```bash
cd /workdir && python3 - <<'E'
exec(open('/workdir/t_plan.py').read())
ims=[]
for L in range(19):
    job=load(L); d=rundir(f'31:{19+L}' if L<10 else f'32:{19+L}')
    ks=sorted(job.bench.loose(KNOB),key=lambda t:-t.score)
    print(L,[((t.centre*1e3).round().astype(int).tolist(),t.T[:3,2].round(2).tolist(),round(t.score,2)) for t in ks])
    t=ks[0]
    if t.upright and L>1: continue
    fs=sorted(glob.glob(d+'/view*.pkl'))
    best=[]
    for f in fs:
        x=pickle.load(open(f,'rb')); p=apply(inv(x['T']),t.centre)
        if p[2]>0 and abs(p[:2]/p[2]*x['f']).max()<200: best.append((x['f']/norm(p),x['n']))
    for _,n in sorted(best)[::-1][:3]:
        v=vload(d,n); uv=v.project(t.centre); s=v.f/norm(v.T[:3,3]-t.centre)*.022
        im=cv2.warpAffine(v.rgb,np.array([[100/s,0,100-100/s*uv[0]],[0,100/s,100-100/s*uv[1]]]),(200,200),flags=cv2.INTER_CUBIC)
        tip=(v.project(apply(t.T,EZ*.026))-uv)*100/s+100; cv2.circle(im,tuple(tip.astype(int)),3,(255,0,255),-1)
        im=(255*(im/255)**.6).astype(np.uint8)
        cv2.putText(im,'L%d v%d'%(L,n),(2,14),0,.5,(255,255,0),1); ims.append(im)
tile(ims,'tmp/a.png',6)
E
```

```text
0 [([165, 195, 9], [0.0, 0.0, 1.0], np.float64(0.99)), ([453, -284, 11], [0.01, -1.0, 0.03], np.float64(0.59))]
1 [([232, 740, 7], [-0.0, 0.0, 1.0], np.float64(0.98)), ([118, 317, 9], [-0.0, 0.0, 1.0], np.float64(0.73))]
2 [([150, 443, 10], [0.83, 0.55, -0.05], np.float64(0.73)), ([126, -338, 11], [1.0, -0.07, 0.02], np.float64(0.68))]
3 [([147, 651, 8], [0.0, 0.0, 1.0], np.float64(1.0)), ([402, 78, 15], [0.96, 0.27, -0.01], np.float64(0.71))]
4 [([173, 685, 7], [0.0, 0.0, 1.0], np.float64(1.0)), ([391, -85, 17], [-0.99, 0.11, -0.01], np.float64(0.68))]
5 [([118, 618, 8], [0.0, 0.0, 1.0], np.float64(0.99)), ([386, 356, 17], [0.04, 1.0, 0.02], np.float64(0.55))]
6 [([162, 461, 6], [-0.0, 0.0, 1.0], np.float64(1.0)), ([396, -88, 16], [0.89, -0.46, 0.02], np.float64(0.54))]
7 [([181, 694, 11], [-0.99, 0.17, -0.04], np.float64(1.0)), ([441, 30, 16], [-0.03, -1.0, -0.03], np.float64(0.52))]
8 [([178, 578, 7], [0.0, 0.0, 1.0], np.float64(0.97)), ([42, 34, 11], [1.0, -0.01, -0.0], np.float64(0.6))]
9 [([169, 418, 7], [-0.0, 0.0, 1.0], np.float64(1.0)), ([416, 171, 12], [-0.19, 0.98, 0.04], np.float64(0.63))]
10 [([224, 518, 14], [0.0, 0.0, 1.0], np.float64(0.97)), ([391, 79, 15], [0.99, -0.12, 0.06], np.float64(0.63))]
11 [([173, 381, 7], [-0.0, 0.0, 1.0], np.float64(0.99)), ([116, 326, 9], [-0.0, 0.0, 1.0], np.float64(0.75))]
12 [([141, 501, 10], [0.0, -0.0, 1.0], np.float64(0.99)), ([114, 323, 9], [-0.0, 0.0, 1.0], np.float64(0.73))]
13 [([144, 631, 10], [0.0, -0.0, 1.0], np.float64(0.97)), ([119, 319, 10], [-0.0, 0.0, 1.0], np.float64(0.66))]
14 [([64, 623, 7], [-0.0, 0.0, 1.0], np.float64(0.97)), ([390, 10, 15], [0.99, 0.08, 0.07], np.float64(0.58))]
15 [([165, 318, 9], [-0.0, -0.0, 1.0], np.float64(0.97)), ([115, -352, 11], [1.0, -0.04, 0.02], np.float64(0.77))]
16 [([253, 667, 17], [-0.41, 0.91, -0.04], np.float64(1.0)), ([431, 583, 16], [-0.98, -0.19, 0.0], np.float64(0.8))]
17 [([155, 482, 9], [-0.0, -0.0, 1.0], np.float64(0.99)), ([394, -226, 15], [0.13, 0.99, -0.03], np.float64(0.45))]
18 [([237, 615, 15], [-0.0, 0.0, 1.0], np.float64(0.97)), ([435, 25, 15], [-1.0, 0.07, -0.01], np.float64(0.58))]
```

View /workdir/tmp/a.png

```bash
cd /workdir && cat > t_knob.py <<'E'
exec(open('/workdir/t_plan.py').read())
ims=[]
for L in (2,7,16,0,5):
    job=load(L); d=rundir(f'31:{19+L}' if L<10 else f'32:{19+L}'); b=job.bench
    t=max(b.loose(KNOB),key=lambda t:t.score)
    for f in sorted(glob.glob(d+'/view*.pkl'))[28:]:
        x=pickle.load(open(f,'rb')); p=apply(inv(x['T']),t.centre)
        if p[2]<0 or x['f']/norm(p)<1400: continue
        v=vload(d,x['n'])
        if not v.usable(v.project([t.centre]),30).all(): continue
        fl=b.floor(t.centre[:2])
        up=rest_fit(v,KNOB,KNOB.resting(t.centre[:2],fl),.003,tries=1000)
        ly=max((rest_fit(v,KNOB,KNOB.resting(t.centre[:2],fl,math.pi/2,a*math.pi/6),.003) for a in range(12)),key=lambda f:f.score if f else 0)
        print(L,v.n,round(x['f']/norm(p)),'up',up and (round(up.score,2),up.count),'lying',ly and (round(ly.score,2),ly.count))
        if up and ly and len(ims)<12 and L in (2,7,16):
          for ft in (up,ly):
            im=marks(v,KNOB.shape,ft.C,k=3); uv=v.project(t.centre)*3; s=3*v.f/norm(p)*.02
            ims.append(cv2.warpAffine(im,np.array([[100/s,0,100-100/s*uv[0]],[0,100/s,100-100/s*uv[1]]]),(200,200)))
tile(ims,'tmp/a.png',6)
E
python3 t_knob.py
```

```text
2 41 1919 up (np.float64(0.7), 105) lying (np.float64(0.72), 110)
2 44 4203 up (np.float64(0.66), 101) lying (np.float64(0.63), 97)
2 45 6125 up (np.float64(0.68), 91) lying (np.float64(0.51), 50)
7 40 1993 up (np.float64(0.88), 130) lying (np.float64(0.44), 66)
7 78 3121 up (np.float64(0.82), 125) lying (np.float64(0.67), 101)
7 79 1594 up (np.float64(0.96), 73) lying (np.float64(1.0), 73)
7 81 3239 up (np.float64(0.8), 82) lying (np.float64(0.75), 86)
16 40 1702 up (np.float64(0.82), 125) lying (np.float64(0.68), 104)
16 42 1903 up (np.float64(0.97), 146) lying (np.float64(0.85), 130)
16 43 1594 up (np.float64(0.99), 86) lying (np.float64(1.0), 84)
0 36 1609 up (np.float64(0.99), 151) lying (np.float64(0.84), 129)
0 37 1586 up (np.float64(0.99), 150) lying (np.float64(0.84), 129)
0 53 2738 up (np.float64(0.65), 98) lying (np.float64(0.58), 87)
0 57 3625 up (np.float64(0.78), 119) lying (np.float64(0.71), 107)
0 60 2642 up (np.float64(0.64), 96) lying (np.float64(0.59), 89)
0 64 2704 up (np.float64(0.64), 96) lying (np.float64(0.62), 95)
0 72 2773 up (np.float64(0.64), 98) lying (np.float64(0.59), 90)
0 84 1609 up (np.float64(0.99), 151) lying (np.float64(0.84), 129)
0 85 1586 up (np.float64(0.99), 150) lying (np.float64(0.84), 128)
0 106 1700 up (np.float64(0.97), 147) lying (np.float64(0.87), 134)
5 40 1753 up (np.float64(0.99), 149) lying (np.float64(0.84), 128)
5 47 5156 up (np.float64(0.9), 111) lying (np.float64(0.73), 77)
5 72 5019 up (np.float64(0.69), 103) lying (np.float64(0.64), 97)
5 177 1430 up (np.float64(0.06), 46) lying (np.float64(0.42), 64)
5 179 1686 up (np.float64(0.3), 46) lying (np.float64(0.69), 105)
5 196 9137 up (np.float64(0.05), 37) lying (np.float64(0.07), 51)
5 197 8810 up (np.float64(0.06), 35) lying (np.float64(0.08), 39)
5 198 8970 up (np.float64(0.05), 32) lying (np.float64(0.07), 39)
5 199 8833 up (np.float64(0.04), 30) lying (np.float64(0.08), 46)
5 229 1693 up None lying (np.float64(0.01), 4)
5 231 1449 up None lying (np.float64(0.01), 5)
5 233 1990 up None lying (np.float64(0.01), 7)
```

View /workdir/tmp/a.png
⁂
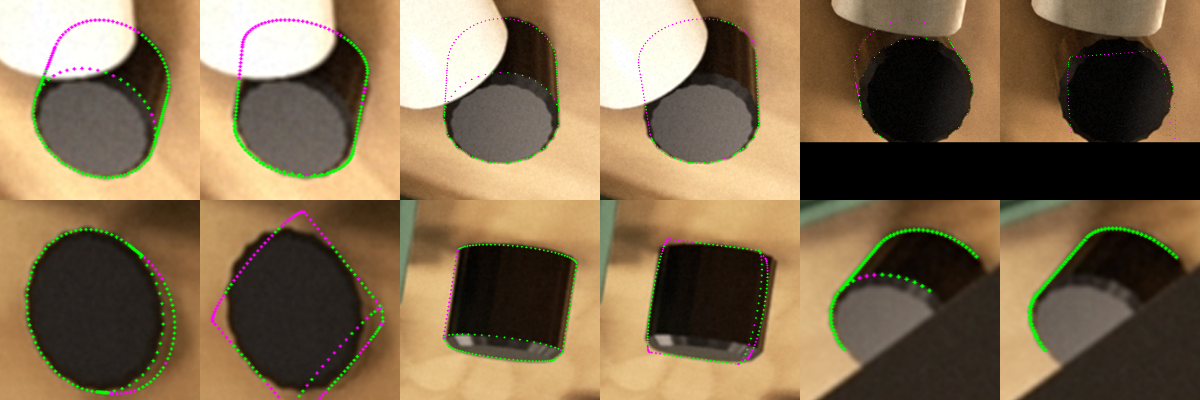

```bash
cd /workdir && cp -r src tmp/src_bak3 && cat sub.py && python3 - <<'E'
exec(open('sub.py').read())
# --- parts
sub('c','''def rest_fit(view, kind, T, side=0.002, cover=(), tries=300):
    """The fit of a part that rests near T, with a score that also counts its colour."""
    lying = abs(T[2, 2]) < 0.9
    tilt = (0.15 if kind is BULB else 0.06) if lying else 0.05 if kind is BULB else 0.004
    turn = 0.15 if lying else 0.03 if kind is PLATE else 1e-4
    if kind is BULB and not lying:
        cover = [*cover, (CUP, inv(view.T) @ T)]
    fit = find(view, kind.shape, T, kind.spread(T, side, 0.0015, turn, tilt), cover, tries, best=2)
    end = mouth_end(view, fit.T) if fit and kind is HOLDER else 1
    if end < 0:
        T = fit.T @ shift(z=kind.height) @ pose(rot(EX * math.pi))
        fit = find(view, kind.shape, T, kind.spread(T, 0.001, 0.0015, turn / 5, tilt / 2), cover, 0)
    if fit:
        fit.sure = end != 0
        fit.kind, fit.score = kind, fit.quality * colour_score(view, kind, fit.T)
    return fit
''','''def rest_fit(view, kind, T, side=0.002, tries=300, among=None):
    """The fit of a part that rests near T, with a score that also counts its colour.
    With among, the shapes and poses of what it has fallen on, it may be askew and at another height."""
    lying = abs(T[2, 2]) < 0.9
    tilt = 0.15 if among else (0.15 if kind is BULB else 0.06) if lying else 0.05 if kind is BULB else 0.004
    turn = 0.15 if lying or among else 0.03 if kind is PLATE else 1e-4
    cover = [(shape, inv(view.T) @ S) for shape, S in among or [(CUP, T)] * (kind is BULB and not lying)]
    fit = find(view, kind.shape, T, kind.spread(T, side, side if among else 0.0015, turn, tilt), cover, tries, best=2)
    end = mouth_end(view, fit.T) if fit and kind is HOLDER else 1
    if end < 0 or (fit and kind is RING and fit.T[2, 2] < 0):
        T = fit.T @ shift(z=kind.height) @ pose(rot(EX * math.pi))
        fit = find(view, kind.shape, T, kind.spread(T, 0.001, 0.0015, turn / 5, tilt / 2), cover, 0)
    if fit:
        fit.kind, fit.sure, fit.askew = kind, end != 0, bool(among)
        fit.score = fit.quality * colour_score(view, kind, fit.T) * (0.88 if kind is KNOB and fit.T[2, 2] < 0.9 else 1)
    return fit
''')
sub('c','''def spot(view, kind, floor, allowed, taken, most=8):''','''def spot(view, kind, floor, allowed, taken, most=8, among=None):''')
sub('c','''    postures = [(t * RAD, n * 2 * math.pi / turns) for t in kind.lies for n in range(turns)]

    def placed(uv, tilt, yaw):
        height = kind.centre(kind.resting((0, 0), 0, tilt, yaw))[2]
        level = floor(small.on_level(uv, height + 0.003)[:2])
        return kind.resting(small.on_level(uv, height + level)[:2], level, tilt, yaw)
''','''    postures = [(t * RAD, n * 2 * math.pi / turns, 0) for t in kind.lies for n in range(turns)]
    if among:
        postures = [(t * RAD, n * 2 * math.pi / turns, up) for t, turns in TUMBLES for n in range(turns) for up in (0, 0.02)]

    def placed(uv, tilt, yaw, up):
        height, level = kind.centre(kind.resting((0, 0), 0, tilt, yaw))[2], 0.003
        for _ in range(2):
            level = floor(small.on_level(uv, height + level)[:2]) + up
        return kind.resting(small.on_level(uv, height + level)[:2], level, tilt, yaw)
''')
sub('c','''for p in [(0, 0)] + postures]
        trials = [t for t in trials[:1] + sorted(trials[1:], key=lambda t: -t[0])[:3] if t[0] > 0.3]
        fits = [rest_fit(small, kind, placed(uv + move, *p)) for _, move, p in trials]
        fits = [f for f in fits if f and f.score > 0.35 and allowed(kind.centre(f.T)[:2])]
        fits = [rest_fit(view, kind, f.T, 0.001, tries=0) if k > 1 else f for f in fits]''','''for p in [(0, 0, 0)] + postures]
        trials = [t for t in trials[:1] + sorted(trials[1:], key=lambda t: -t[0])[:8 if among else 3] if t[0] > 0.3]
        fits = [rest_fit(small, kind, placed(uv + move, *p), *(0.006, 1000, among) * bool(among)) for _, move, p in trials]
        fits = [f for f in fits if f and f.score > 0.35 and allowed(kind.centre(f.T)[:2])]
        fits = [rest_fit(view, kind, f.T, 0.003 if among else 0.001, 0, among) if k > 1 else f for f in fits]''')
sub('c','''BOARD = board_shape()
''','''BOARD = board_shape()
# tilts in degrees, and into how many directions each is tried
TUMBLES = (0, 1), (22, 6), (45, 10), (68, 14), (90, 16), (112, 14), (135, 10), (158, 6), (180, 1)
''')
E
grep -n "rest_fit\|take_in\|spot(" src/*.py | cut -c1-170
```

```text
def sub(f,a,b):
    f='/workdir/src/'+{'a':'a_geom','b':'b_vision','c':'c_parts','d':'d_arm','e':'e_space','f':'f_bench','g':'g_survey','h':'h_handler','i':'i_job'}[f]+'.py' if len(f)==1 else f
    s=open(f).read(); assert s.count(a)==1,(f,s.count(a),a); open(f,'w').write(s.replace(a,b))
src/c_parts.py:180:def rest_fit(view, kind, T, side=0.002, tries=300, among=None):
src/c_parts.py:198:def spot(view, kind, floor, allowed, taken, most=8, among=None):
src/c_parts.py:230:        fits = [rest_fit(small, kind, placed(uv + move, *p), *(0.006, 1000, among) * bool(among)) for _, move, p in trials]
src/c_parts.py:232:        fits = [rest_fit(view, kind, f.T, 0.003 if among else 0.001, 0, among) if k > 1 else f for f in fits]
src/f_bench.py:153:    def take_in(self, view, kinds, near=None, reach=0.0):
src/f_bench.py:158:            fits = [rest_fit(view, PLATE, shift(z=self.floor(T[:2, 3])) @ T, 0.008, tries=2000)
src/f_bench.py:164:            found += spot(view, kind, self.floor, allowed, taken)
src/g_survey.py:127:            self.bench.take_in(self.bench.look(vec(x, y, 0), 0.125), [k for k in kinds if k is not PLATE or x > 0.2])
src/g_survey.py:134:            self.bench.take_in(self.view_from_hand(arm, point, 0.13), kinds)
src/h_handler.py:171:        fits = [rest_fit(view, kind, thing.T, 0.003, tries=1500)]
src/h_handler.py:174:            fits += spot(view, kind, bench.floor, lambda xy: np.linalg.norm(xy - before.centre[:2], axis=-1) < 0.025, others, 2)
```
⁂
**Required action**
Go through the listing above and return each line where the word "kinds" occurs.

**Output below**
src/f_bench.py:153:    def take_in(self, view, kinds, near=None, reach=0.0):
src/g_survey.py:127:            self.bench.take_in(self.bench.look(vec(x, y, 0), 0.125), [k for k in kinds if k is not PLATE or x > 0.2])
src/g_survey.py:134:            self.bench.take_in(self.view_from_hand(arm, point, 0.13), kinds)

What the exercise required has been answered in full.